In another aspect, the present invention provides methods for the use of a compound of the invention, or a pharmaceutically acceptable salt thereof, (or a pharmaceutically acceptable composition comprising a compound of the invention or pharmaceutically acceptable salt thereof) in combination with one or more additional agents. Such additional agents may have some adenosine A2a and/or A2b receptor activity, or, alternatively, they may function through distinct mechanisms of action. The compounds of the invention may be used in combination with one or more other drugs in the treatment, prevention, suppression or amelioration of diseases or conditions for which the compounds of the invention or the other drugs described herein may have utility, where the combination of the drugs together are safer or more effective than either drug alone. The combination therapy may have an additive or synergistic effect. Such other drug(s) may be administered in an amount commonly used therefore, contemporaneously or sequentially with a compound of the invention or a pharmaceutically acceptable salt thereof. When a compound of the invention is used contemporaneously with one or more other drugs, the pharmaceutical composition may in specific embodiments contain such other drugs and the compound of the invention or its pharmaceutically acceptable salt in separate doses or in unit dosage form. However, the combination therapy may also include therapies in which the compound of the invention or its pharmaceutically acceptable salt and one or more other drugs are administered sequentially, on different or overlapping schedules. It is also contemplated that when used in combination with one or more other active ingredients, the compounds of the invention and the other active ingredients may be used in lower doses than when each is used singly. Accordingly, the pharmaceutical compositions comprising the compounds of the invention include those that contain one or more other active ingredients, in addition to a compound of the invention or a pharmaceutically acceptable salt thereof.
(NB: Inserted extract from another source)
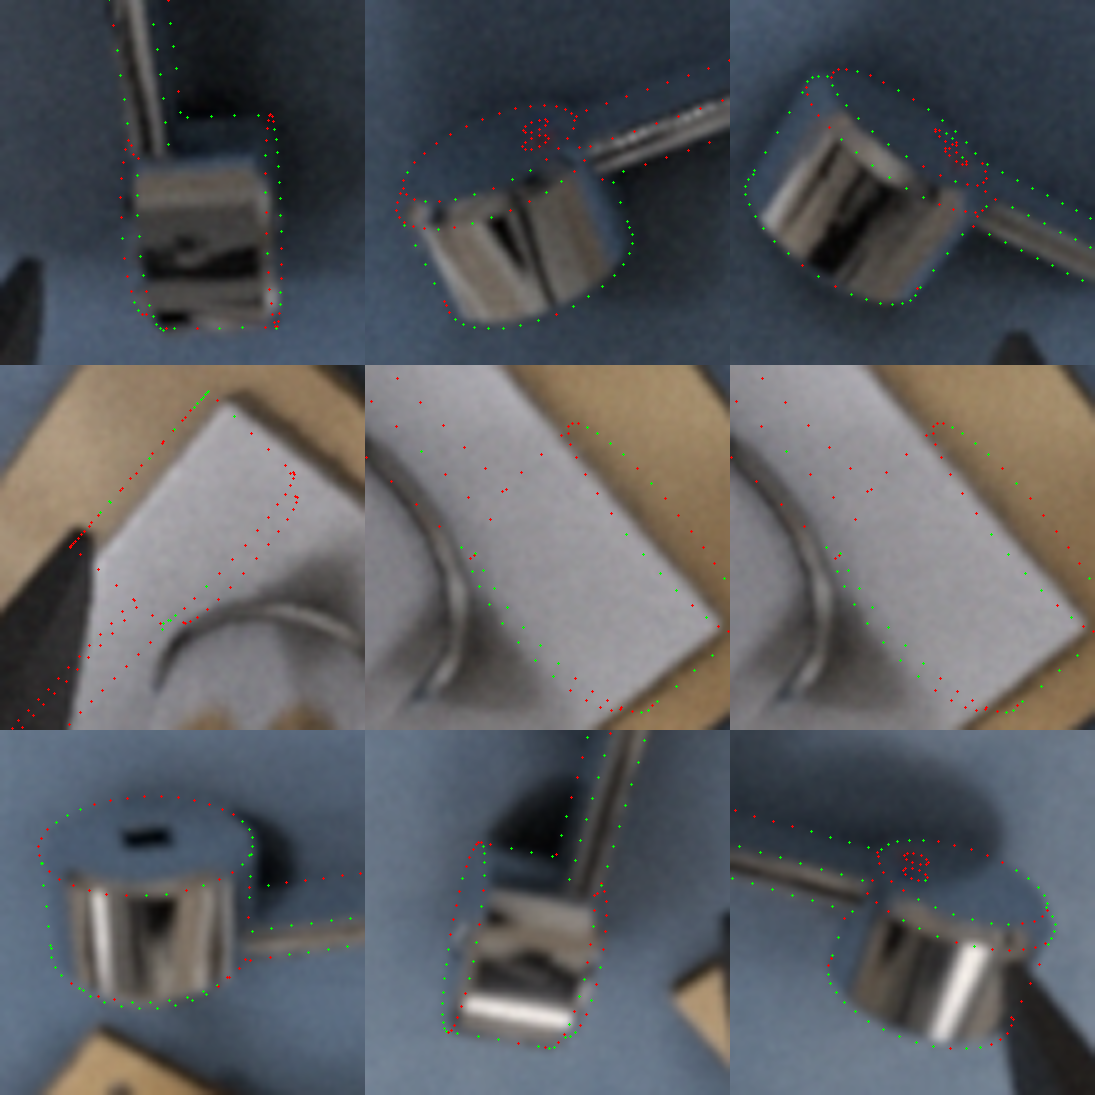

The weight ratio of the compound of the present invention to the second active ingredient may be varied and will depend upon the effective dose of each ingredient. Generally, an effective dose of each will be used. Thus, for example, when a compound of the invention is used in combination with another agent, the weight ratio of the compound of the present invention to the other agent may generally range from about 1000:1 to about 1:1000, in particular embodiments from about 200:1 to about 1:200. Combinations of a compound of the present invention and other active ingredients will generally also be within the aforementioned range, but in each case, an effective dose of each active ingredient should generally be used.

Given the immunosuppressive role of adenosine, the administration of an A2a receptor antagonist, an A2b receptor antagonist, and/or an A2a/A2b receptor dual antagonist according to the invention may enhance the efficacy of immunotherapies such as PD-1 antagonists. Thus, in one embodiment, the additional therapeutic agent comprises an anti-PD-1 antibody. In another embodiment, the additional therapeutic agent is an anti-PD-L1 antibody.